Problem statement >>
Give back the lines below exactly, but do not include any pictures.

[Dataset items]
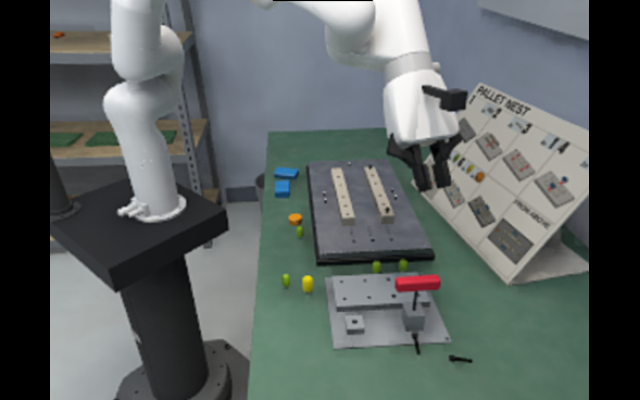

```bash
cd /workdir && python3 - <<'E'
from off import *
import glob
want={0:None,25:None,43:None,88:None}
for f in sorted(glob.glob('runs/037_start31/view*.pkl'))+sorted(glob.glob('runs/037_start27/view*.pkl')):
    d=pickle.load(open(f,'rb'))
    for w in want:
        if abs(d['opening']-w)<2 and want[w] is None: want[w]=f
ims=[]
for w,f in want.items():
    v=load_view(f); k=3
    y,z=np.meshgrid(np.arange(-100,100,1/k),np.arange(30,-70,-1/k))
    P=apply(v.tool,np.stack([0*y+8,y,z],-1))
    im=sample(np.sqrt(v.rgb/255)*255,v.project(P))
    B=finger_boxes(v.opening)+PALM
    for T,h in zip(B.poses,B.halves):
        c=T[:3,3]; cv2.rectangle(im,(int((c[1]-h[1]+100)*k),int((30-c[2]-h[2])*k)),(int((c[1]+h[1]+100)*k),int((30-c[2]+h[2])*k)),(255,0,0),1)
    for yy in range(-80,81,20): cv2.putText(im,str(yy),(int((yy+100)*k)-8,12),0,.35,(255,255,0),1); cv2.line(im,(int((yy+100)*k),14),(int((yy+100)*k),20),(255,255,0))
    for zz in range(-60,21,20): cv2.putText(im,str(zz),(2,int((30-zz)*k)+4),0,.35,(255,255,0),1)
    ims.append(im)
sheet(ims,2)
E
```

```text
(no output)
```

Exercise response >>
```bash
cd /workdir && python3 - <<'E'
from off import *
import glob
want={0:None,25:None,43:None,88:None}
for f in sorted(glob.glob('runs/037_start31/view*.pkl'))+sorted(glob.glob('runs/037_start27/view*.pkl')):
    d=pickle.load(open(f,'rb'))
    for w in want:
        if abs(d['opening']-w)<2 and want[w] is None: want[w]=f
ims=[]
for w,f in want.items():
    v=load_view(f); k=3
    y,z=np.meshgrid(np.arange(-100,100,1/k),np.arange(30,-70,-1/k))
    P=apply(v.tool,np.stack([0*y+8,y,z],-1))
    im=sample(np.sqrt(v.rgb/255)*255,v.project(P))
    B=finger_boxes(v.opening)+PALM
    for T,h in zip(B.poses,B.halves):
        c=T[:3,3]; cv2.rectangle(im,(int((c[1]-h[1]+100)*k),int((30-c[2]-h[2])*k)),(int((c[1]+h[1]+100)*k),int((30-c[2]+h[2])*k)),(255,0,0),1)
    for yy in range(-80,81,20): cv2.putText(im,str(yy),(int((yy+100)*k)-8,12),0,.35,(255,255,0),1); cv2.line(im,(int((yy+100)*k),14),(int((yy+100)*k),20),(255,255,0))
    for zz in range(-60,21,20): cv2.putText(im,str(zz),(2,int((30-zz)*k)+4),0,.35,(255,255,0),1)
    ims.append(im)
sheet(ims,2)
E
```

```text
(no output)
```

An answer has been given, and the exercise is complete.